As Techwinder states in the forums, it’s not made to just bring in solid geometry from another package and do CFD on it. However it’s focus is foils and it seems to be very fast at assembling foils and doing to calcs. A massive step up from roughing the calcs out by hand. It should be far faster to design future RC wings like Gemot. Gemot was an estimation based on what I new from hands on experience windsurfing and surfing. I actually didn’t really expect it to fly as well as it did on that first proto which crashed into my van.
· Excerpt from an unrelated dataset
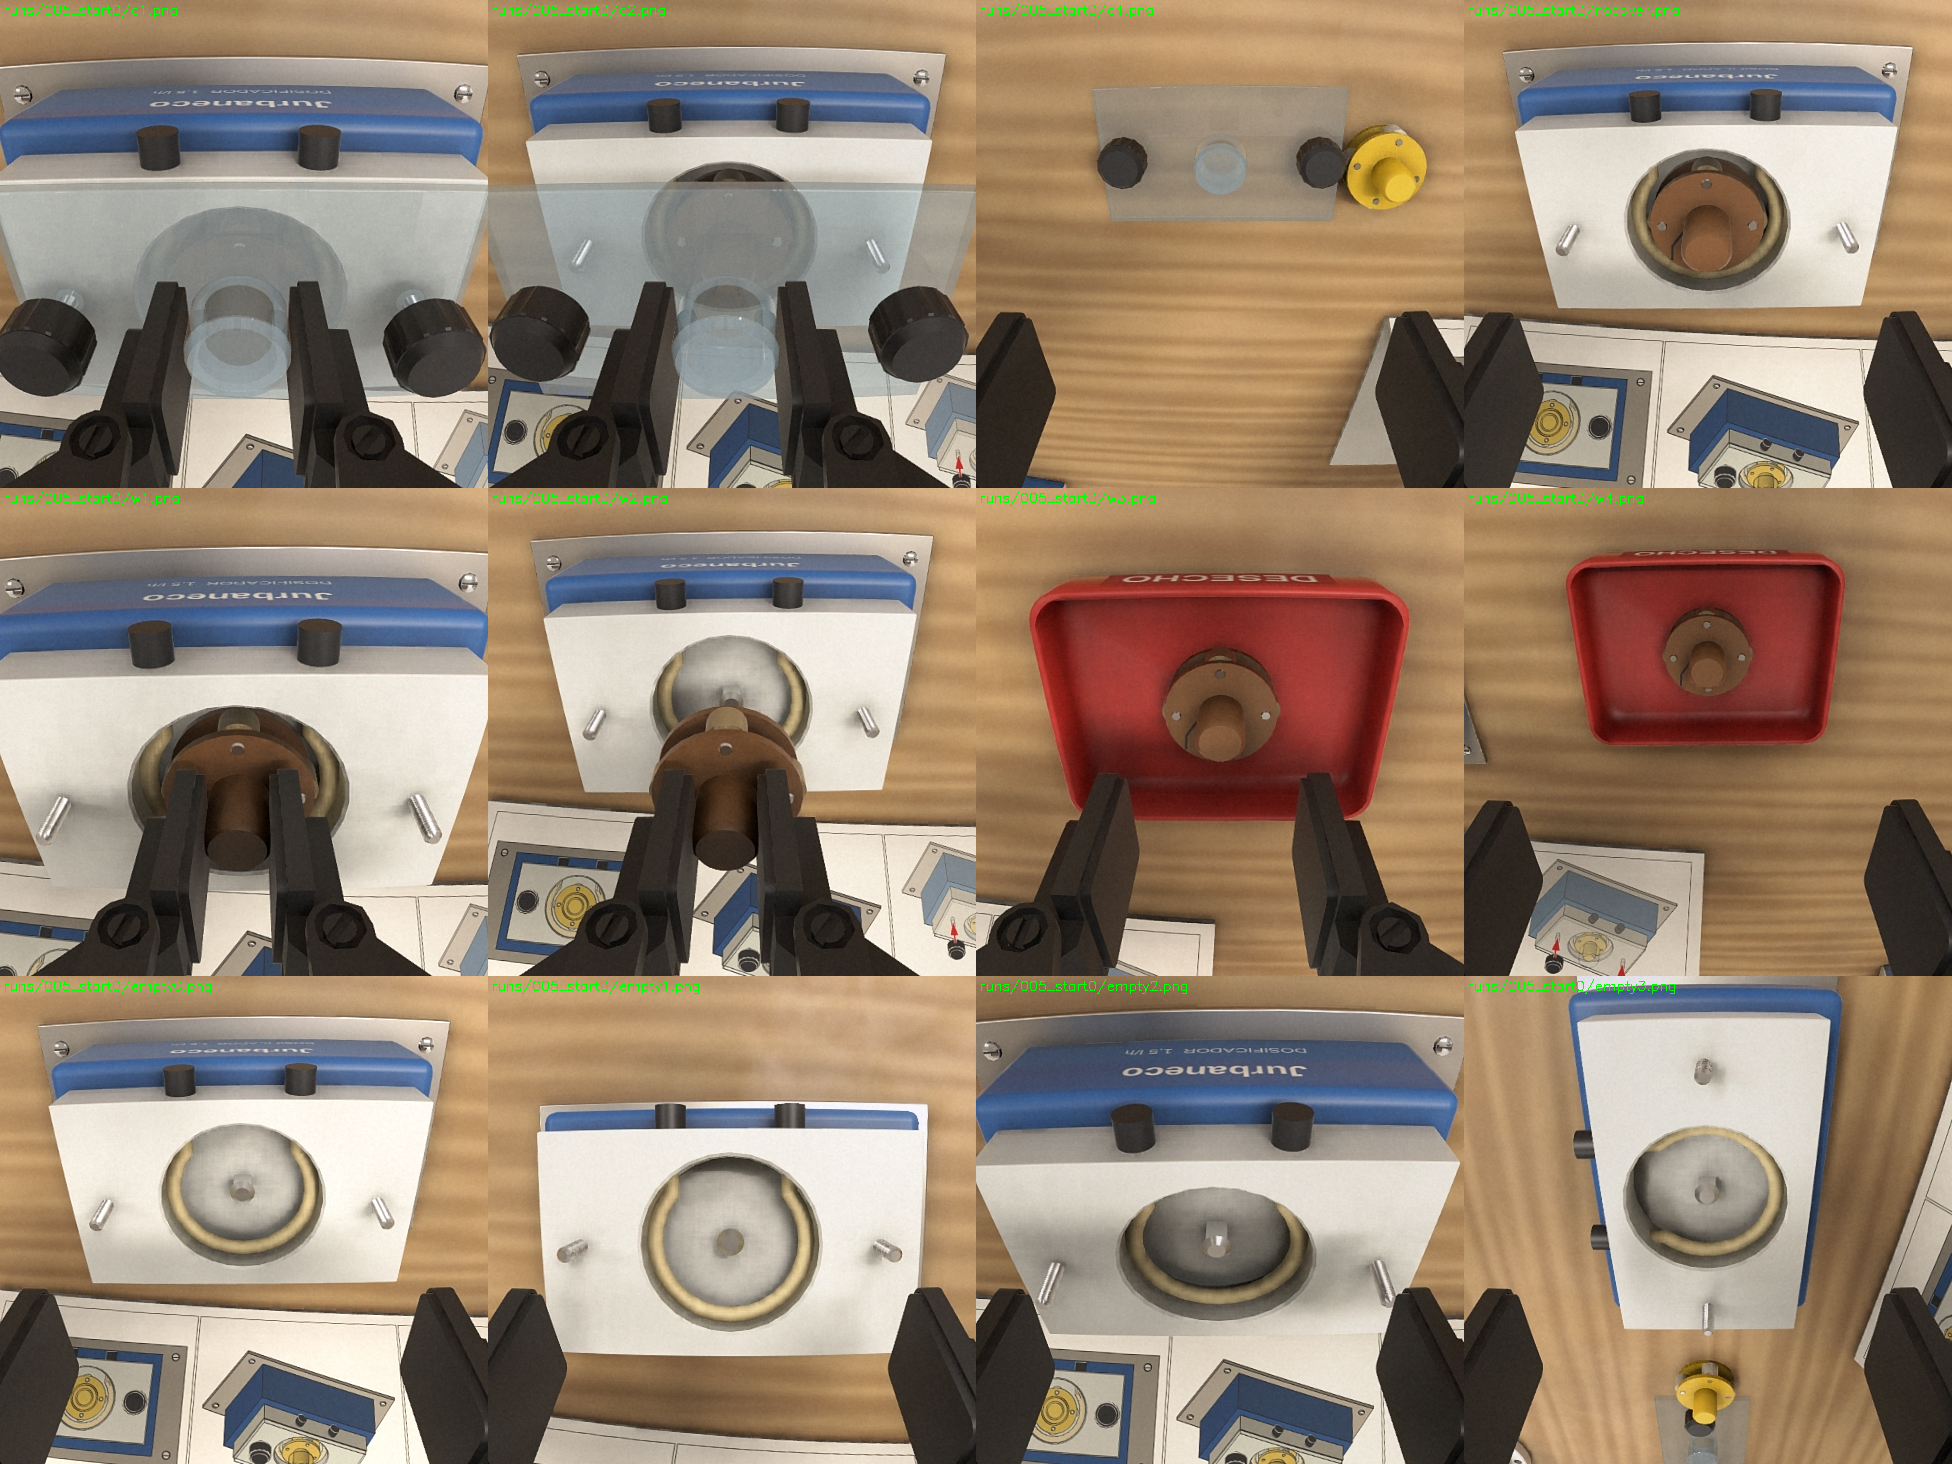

Although it took several CNC models before I hit Gemot V3. There was only 2D analysis of the 2 Gemot foils using the Dresler software, where I just looked for the best lift : drag ratio for a specific AOA. That became the tip twist for Gemot. It’s still not perfect, but with XFLR5 I may be able to do more accurate mental prototyping with the software.
Still, I wonder if the Autodesk CFD design handles importing the current .stl files for Gemot V3.
Playing around with XFLR5 I had a good time with inviscid flows, but no such luck with viscous flows. Either way it helps with visualising flows. I don’t know if the vorticies around the fuselage you see in the following images are that true to form at 10m/s. At 20 m/s (40kts) it’s probably more real. Then again we can’t expect too much from 90 degree corners anywhere around the front of an airfoil.
All in all I think 7 degrees for the wingtips will be fine. After all this is meant to be a rough wing just to carry some extra weight for the FPV head tracker.
Interestingly it seemed to say the centre of lift was around 330mm back. We’ll see how that goes.